Growing regulatory burdens and increased growth expectations have pushed Pharma and MedTech industries towards high-level consolidations as well as strategic outsourcing partnerships. These strategic moves have reduced costs, improved operational margins, increased flexibility, expanded their offerings, expanded geographical reach, and increased access to both broad and focused areas of expertise.
Strategic partnerships with CROs can of course carry risks, although history suggests that time to revenue, operational flexibility, and cost reductions far outweigh those risks over time. For example, companies should outsource to gain flexibility and expertise, but should not outsource to gain short-term savings or solve workflow/process problems.
The cheapest partner is not always the best; it is important to find potential partners with experience, longevity, and reputation.
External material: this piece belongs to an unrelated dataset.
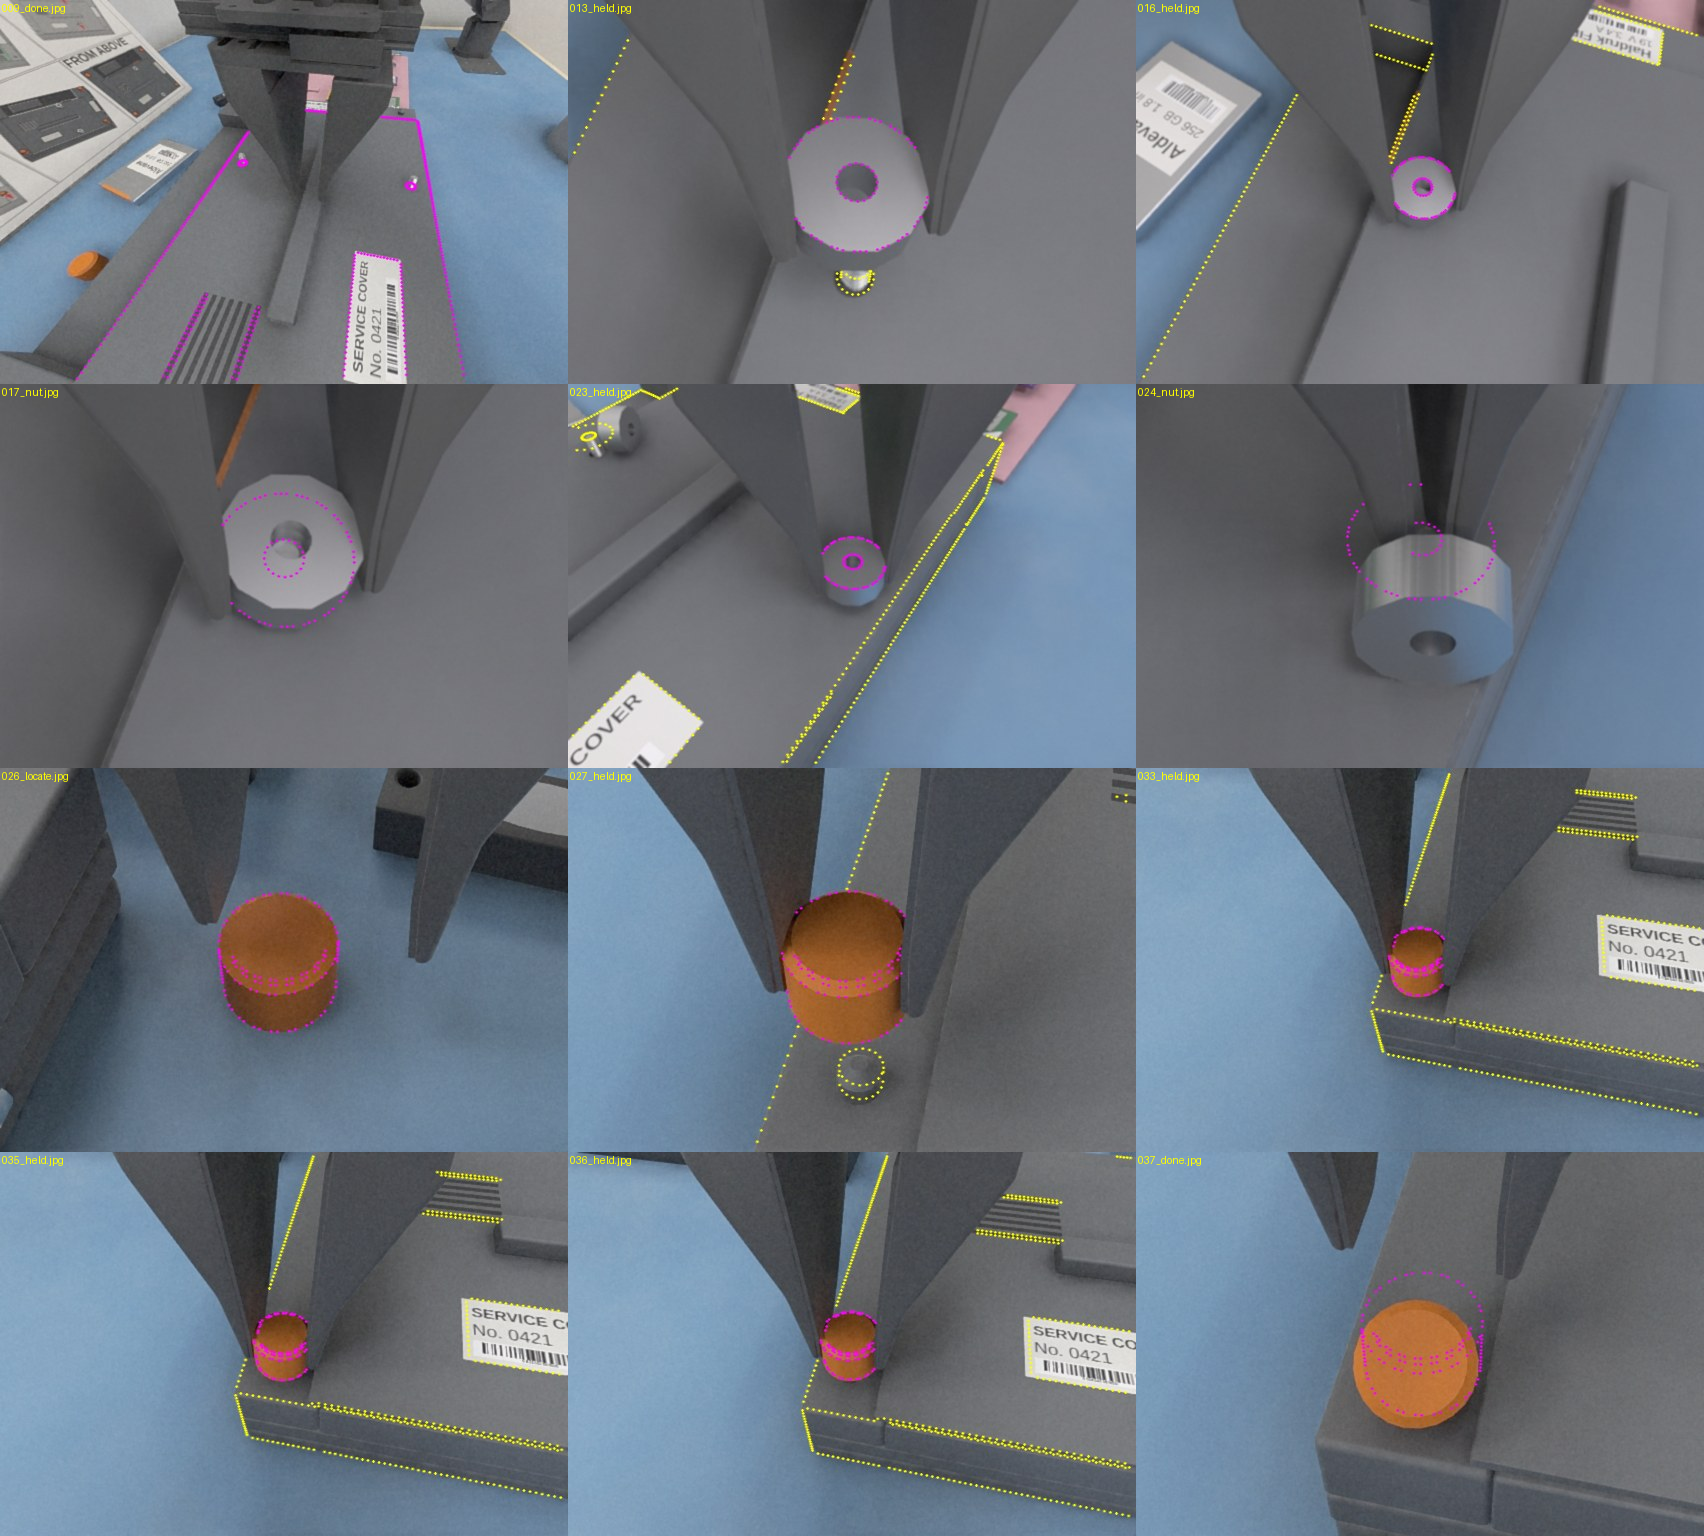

Choose relationships that suit your company’s strengths, and remember that good strategic partnering is centered on trust, which is built over time and grows as partnership solutions to innovation, cost, performance, and speed prove to be worthy. Set appropriate expectations and create key performance indexes (eg., trust, performance, quality, cost) that speak to shared vision and shared risk. Tactical outsourcing can create some simple efficiencies, and strategic outsourcing can redirect resources toward core competencies and strongest value-creation activities, but “transformational outsourcing” can redefine the way the business operates and can achieve rapid, sustainable improvements by taking advantage of innovation and evolving business models. The economic and regulatory pressures on industry are real, but the evolution toward strategic outsourcing partnerships will ultimately help industry bring bigger and better innovations to the marketplace in a more efficient and effective way.